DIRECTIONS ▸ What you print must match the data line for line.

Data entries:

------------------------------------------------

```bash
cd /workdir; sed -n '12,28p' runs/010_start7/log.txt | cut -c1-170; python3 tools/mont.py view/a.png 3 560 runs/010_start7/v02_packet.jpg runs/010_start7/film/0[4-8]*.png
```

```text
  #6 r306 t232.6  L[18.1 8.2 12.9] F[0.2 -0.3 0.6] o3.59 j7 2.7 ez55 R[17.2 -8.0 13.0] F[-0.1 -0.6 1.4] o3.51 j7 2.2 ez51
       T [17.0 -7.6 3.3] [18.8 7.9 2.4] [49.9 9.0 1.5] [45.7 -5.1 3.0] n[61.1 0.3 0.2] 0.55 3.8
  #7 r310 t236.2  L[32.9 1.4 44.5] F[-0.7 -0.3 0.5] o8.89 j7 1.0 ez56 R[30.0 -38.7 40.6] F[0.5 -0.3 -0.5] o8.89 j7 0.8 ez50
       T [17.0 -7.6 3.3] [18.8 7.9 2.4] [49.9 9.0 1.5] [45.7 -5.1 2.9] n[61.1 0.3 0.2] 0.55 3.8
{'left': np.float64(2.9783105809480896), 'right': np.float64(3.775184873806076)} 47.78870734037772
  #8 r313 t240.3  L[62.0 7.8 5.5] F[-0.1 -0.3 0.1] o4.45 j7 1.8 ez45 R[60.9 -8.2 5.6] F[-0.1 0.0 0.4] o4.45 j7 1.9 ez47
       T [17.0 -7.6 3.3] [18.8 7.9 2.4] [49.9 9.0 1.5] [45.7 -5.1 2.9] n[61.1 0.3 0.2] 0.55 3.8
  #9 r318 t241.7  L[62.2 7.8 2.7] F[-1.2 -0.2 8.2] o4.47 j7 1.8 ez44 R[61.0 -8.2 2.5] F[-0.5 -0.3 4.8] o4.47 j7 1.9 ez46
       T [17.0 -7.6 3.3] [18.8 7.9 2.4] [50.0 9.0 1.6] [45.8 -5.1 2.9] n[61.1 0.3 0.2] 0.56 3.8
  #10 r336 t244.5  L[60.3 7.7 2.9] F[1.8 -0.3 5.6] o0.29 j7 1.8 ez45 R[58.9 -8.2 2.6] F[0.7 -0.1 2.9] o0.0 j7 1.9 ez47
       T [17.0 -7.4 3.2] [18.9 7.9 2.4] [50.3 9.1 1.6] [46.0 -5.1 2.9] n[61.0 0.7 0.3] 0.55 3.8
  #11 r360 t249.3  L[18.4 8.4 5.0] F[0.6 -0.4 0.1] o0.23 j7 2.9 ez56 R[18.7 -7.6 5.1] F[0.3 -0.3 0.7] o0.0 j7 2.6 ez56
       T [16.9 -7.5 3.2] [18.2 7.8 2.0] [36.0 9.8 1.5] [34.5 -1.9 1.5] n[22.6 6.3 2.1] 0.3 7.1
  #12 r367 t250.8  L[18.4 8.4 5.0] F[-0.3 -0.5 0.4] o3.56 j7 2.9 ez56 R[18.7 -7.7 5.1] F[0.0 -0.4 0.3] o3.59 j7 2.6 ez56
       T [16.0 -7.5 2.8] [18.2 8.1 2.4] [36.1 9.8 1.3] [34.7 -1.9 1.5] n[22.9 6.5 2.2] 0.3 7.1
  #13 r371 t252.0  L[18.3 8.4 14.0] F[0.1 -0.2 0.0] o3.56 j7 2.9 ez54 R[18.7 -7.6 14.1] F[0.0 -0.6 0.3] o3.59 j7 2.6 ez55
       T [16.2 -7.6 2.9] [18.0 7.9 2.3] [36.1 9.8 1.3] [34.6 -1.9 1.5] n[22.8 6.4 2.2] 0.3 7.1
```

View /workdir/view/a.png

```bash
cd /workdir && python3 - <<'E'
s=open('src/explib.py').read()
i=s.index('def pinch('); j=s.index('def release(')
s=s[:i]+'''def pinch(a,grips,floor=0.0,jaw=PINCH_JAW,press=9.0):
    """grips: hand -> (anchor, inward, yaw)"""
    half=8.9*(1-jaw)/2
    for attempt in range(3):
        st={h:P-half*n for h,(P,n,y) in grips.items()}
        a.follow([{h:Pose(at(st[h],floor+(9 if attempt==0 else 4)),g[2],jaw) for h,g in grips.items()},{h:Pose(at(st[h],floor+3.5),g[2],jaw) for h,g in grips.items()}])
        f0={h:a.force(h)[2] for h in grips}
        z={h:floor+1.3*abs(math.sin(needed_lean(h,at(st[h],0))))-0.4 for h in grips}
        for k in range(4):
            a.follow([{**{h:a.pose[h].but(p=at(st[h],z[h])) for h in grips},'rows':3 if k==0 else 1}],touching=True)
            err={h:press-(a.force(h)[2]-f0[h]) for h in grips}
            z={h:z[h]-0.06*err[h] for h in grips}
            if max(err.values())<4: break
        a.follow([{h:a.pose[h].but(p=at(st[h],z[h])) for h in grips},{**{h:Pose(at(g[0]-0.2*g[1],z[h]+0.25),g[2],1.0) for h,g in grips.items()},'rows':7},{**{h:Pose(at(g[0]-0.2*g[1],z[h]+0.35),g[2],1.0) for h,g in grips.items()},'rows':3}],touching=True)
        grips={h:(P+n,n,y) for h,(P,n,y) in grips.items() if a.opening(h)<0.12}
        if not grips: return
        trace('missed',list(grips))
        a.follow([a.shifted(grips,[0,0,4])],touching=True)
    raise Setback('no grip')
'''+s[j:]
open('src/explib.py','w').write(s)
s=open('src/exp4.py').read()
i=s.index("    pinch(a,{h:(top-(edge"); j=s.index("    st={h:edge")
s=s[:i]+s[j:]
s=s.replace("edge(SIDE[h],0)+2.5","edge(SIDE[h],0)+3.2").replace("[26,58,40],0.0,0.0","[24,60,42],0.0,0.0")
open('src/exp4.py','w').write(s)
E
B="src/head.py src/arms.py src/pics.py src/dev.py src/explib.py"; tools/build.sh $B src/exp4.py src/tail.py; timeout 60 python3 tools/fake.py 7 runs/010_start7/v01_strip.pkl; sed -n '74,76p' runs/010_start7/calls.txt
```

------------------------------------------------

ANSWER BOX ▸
```bash
cd /workdir; sed -n '12,28p' runs/010_start7/log.txt | cut -c1-170; python3 tools/mont.py view/a.png 3 560 runs/010_start7/v02_packet.jpg runs/010_start7/film/0[4-8]*.png
```

```text
  #6 r306 t232.6  L[18.1 8.2 12.9] F[0.2 -0.3 0.6] o3.59 j7 2.7 ez55 R[17.2 -8.0 13.0] F[-0.1 -0.6 1.4] o3.51 j7 2.2 ez51
       T [17.0 -7.6 3.3] [18.8 7.9 2.4] [49.9 9.0 1.5] [45.7 -5.1 3.0] n[61.1 0.3 0.2] 0.55 3.8
  #7 r310 t236.2  L[32.9 1.4 44.5] F[-0.7 -0.3 0.5] o8.89 j7 1.0 ez56 R[30.0 -38.7 40.6] F[0.5 -0.3 -0.5] o8.89 j7 0.8 ez50
       T [17.0 -7.6 3.3] [18.8 7.9 2.4] [49.9 9.0 1.5] [45.7 -5.1 2.9] n[61.1 0.3 0.2] 0.55 3.8
{'left': np.float64(2.9783105809480896), 'right': np.float64(3.775184873806076)} 47.78870734037772
  #8 r313 t240.3  L[62.0 7.8 5.5] F[-0.1 -0.3 0.1] o4.45 j7 1.8 ez45 R[60.9 -8.2 5.6] F[-0.1 0.0 0.4] o4.45 j7 1.9 ez47
       T [17.0 -7.6 3.3] [18.8 7.9 2.4] [49.9 9.0 1.5] [45.7 -5.1 2.9] n[61.1 0.3 0.2] 0.55 3.8
  #9 r318 t241.7  L[62.2 7.8 2.7] F[-1.2 -0.2 8.2] o4.47 j7 1.8 ez44 R[61.0 -8.2 2.5] F[-0.5 -0.3 4.8] o4.47 j7 1.9 ez46
       T [17.0 -7.6 3.3] [18.8 7.9 2.4] [50.0 9.0 1.6] [45.8 -5.1 2.9] n[61.1 0.3 0.2] 0.56 3.8
  #10 r336 t244.5  L[60.3 7.7 2.9] F[1.8 -0.3 5.6] o0.29 j7 1.8 ez45 R[58.9 -8.2 2.6] F[0.7 -0.1 2.9] o0.0 j7 1.9 ez47
       T [17.0 -7.4 3.2] [18.9 7.9 2.4] [50.3 9.1 1.6] [46.0 -5.1 2.9] n[61.0 0.7 0.3] 0.55 3.8
  #11 r360 t249.3  L[18.4 8.4 5.0] F[0.6 -0.4 0.1] o0.23 j7 2.9 ez56 R[18.7 -7.6 5.1] F[0.3 -0.3 0.7] o0.0 j7 2.6 ez56
       T [16.9 -7.5 3.2] [18.2 7.8 2.0] [36.0 9.8 1.5] [34.5 -1.9 1.5] n[22.6 6.3 2.1] 0.3 7.1
  #12 r367 t250.8  L[18.4 8.4 5.0] F[-0.3 -0.5 0.4] o3.56 j7 2.9 ez56 R[18.7 -7.7 5.1] F[0.0 -0.4 0.3] o3.59 j7 2.6 ez56
       T [16.0 -7.5 2.8] [18.2 8.1 2.4] [36.1 9.8 1.3] [34.7 -1.9 1.5] n[22.9 6.5 2.2] 0.3 7.1
  #13 r371 t252.0  L[18.3 8.4 14.0] F[0.1 -0.2 0.0] o3.56 j7 2.9 ez54 R[18.7 -7.6 14.1] F[0.0 -0.6 0.3] o3.59 j7 2.6 ez55
       T [16.2 -7.6 2.9] [18.0 7.9 2.3] [36.1 9.8 1.3] [34.6 -1.9 1.5] n[22.8 6.4 2.2] 0.3 7.1
```

View /workdir/view/a.png

```bash
cd /workdir && python3 - <<'E'
s=open('src/explib.py').read()
i=s.index('def pinch('); j=s.index('def release(')
s=s[:i]+'''def pinch(a,grips,floor=0.0,jaw=PINCH_JAW,press=9.0):
    """grips: hand -> (anchor, inward, yaw)"""
    half=8.9*(1-jaw)/2
    for attempt in range(3):
        st={h:P-half*n for h,(P,n,y) in grips.items()}
        a.follow([{h:Pose(at(st[h],floor+(9 if attempt==0 else 4)),g[2],jaw) for h,g in grips.items()},{h:Pose(at(st[h],floor+3.5),g[2],jaw) for h,g in grips.items()}])
        f0={h:a.force(h)[2] for h in grips}
        z={h:floor+1.3*abs(math.sin(needed_lean(h,at(st[h],0))))-0.4 for h in grips}
        for k in range(4):
            a.follow([{**{h:a.pose[h].but(p=at(st[h],z[h])) for h in grips},'rows':3 if k==0 else 1}],touching=True)
            err={h:press-(a.force(h)[2]-f0[h]) for h in grips}
            z={h:z[h]-0.06*err[h] for h in grips}
            if max(err.values())<4: break
        a.follow([{h:a.pose[h].but(p=at(st[h],z[h])) for h in grips},{**{h:Pose(at(g[0]-0.2*g[1],z[h]+0.25),g[2],1.0) for h,g in grips.items()},'rows':7},{**{h:Pose(at(g[0]-0.2*g[1],z[h]+0.35),g[2],1.0) for h,g in grips.items()},'rows':3}],touching=True)
        grips={h:(P+n,n,y) for h,(P,n,y) in grips.items() if a.opening(h)<0.12}
        if not grips: return
        trace('missed',list(grips))
        a.follow([a.shifted(grips,[0,0,4])],touching=True)
    raise Setback('no grip')
'''+s[j:]
open('src/explib.py','w').write(s)
s=open('src/exp4.py').read()
i=s.index("    pinch(a,{h:(top-(edge"); j=s.index("    st={h:edge")
s=s[:i]+s[j:]
s=s.replace("edge(SIDE[h],0)+2.5","edge(SIDE[h],0)+3.2").replace("[26,58,40],0.0,0.0","[24,60,42],0.0,0.0")
open('src/exp4.py','w').write(s)
E
B="src/head.py src/arms.py src/pics.py src/dev.py src/explib.py"; tools/build.sh $B src/exp4.py src/tail.py; timeout 60 python3 tools/fake.py 7 runs/010_start7/v01_strip.pkl; sed -n '74,76p' runs/010_start7/calls.txt
```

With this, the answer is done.